Darth Wong wrote:To the best of my knowledge tachyons have never been observed at all, and remain nothing more than a mathematical abstraction. But that still makes them more scientific than subspace, which is just a completely made-up Star Trek term.
Mathematicians versed in linear algebra and topology would beg to differ with you on this last point. Check it:
http://en.wikipedia.org/wiki/Linear_subspace
http://en.wikipedia.org/wiki/Topological_subspace
If one of those Theories-of-Everything that introduces lots of compact dimensions to the usual spacetime pans out, then there are likely to be (uncountably-many!) subspaces of those curled up dimensions.
I'm not even within spitting distance of speculating what phenomena these real subspaces might create, or if they could be use to build FTL drives. However, considering that every time someone sits down to work out the properties of tachyons, they either (a) show instabilities (such as experiencing exponeintially growing acceleration, or the de Broglie matter waves going exponential), or (b) are forced to lose their tachyonic properties (such as tachyon condensation that produces the Higgs bosons).
SirNitram wrote:...as they are nothing but normal particles with a velocity above c, they're not very objectionable; nothing in science says something can't have a velocity above c, just that you can't accelerate up to such speeds from below-lightspeed.
At first blush, tachyons look perfectly consistent. Indeed, the dispersion relation for their de Broglie waves, ω^2 = k^2 - (m/\bar{h})^2 (where m is the imaginary part of the tachyon's mass (a real number), k is the circular wave number of the de Broglie wave, and ω is the angular frequency) is both Lorentz invariant and has a group velocity greater than c, indicating that they act just like sublight particles, but with the time axis switched with an arbitrary axis in space. What could be wrong?
The problem lies not with the equations, but in the boundary conditions. One boundary condition is the initial condition, where we ask "given this initial arragement, what happens?" a statement that singles out time as the direction of predicition.

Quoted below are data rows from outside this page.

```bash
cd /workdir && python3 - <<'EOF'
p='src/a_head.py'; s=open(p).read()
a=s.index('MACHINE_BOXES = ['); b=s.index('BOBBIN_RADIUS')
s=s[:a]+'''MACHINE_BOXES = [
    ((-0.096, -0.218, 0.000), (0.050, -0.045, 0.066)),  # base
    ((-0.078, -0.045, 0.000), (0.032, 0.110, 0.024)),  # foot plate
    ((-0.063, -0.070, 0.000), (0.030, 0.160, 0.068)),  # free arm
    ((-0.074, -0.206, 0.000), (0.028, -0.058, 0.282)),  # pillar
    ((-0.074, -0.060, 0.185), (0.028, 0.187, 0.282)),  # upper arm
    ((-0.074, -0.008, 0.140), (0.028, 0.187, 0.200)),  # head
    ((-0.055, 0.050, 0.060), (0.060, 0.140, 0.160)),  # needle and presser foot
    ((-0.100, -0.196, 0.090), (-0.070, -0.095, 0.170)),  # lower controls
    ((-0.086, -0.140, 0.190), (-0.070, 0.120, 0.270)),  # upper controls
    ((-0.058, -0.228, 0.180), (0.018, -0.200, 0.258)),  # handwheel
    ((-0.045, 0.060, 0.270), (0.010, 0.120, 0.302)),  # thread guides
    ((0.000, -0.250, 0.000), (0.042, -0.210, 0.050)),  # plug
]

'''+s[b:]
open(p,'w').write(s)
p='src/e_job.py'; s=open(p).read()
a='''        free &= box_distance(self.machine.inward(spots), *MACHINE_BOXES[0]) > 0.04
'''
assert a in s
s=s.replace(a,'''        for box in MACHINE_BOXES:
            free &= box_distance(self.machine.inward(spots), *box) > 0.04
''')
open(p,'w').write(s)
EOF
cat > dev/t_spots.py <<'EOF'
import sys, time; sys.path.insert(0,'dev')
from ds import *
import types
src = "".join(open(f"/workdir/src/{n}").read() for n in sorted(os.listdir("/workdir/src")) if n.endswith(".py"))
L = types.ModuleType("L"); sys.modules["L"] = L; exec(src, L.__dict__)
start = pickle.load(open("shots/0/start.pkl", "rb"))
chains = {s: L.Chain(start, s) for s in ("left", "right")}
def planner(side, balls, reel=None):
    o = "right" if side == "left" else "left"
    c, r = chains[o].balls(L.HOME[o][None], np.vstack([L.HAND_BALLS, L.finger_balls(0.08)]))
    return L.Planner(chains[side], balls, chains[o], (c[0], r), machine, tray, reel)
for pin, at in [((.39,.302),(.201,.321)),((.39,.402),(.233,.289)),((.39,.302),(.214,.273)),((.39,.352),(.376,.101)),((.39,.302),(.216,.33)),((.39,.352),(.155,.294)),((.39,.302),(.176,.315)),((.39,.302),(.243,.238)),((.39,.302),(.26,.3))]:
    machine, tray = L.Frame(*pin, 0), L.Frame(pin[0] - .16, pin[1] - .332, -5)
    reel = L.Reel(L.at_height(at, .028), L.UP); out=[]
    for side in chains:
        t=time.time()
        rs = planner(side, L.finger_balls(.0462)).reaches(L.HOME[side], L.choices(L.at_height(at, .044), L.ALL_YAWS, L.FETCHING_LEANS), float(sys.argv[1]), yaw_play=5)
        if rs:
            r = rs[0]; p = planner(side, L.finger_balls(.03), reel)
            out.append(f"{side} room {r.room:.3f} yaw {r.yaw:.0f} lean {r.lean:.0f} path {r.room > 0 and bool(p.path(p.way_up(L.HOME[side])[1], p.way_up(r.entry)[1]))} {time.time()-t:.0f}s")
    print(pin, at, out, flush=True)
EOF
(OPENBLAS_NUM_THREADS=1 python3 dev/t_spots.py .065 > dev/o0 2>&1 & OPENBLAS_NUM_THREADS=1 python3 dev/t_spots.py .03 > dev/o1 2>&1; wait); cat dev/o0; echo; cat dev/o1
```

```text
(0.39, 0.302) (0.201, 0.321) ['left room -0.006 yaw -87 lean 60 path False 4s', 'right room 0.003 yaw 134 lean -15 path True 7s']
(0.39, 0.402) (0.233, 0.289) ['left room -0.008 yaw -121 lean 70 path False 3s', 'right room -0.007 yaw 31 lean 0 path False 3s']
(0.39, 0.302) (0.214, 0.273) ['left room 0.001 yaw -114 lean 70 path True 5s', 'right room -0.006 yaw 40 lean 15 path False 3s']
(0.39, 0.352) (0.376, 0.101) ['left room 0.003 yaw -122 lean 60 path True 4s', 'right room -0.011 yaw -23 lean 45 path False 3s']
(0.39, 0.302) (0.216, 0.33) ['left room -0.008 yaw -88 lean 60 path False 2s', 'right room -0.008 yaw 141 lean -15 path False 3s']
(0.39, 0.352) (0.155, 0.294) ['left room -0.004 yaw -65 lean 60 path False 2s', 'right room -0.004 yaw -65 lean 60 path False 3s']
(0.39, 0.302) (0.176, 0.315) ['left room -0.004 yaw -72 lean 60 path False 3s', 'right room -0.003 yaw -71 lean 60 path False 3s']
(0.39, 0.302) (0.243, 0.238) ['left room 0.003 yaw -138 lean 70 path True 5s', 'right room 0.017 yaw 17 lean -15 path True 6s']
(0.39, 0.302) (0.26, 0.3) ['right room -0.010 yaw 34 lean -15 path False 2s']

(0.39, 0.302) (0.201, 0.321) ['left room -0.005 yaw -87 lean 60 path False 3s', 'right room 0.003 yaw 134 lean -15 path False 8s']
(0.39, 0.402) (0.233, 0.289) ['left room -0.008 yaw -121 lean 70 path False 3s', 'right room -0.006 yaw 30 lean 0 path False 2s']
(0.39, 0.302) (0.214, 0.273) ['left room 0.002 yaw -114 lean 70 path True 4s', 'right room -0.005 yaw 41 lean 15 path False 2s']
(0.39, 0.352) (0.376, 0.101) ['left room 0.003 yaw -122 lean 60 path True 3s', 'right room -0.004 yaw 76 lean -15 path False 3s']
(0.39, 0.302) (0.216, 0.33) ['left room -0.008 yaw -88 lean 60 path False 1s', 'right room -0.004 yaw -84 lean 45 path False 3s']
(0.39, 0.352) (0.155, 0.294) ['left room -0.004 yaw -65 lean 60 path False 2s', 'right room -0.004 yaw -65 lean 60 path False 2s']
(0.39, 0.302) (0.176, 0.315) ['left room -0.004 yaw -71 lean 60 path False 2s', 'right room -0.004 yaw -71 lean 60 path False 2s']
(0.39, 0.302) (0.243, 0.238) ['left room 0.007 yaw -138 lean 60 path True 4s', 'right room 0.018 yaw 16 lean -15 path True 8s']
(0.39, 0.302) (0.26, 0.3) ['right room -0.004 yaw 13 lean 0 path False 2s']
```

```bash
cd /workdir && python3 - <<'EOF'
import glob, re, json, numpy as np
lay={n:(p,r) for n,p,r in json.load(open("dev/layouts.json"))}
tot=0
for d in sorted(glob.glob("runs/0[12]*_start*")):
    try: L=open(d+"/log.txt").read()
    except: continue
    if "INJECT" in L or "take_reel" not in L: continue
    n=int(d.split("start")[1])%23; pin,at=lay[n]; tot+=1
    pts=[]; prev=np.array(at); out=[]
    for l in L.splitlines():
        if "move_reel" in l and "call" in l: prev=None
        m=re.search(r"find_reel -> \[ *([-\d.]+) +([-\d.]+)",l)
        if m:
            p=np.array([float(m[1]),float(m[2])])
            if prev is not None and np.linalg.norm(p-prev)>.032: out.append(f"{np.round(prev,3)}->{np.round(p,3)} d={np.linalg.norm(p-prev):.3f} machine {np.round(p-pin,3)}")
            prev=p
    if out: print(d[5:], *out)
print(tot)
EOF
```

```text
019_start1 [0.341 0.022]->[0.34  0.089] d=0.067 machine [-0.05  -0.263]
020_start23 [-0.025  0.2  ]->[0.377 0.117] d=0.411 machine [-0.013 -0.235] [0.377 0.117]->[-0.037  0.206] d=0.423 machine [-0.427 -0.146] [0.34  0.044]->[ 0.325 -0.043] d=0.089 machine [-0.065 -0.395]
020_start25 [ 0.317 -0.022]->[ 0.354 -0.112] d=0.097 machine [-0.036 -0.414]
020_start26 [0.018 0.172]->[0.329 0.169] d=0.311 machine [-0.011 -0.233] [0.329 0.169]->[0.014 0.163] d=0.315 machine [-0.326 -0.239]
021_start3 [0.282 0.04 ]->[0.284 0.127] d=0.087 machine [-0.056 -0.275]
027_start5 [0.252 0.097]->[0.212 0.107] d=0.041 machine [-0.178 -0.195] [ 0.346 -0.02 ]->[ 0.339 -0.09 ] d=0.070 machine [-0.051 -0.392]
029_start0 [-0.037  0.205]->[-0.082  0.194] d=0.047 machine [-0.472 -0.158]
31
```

Suppose we have a matter field that interacts with tachyons, a periodic arrangment of the source at time zero. The source will couple to a pair of tachyons going in two directions. So far, so good. But suppose we increase the wavelength λ of the source such that 2π/λ = k < - (m/\bar{h})^2, which is easy enough to arrange. Solving for ω, you find that no real number solutions exists, the angular frequency is imaginary, and occilatory solutions turn into exponentials, one of which is a growing exponential. The tachyon wave is unstable if proturbed with long-wavelength perturbations.
No one has found a cure for this, except in
tachyon condensations of tachyon fields. But when this occurs, the tachyonic aspects of the field disappears, and the quanta become particles of positive mass, and subject to the usual SR restrictions of forbidding information transfer (including of spaceships) at FTL speeds. Either way, the known properties of tachyons indicate that they're useless for FTL travel.
This is just my opinion here, but I'd say this puts tachyons and subspace on equal footing as mechanisms of going FTL. Sure, the footing for subspace may not be firm, but FTL by tachyon is equally firm.
"
. The "jump" FTL I mentioned is different from the Jump Drive of Battletech, which allows jumps to ANY star within a specified range, so we're up to (effectively) 5 methods of traveling Faster Than Light within science fiction, although some are similar to each other.
. Try googling "Alcubierre Warp Drive" or variations thereof to find the papers on it. There is a newer, modified version, but I forget who wrote that paper.
"Parallel dimension"? Oh yeah. One TNG episode ("Night Terrors", was it?) established that subspace was actually an infitite set of manifolds. So much for that.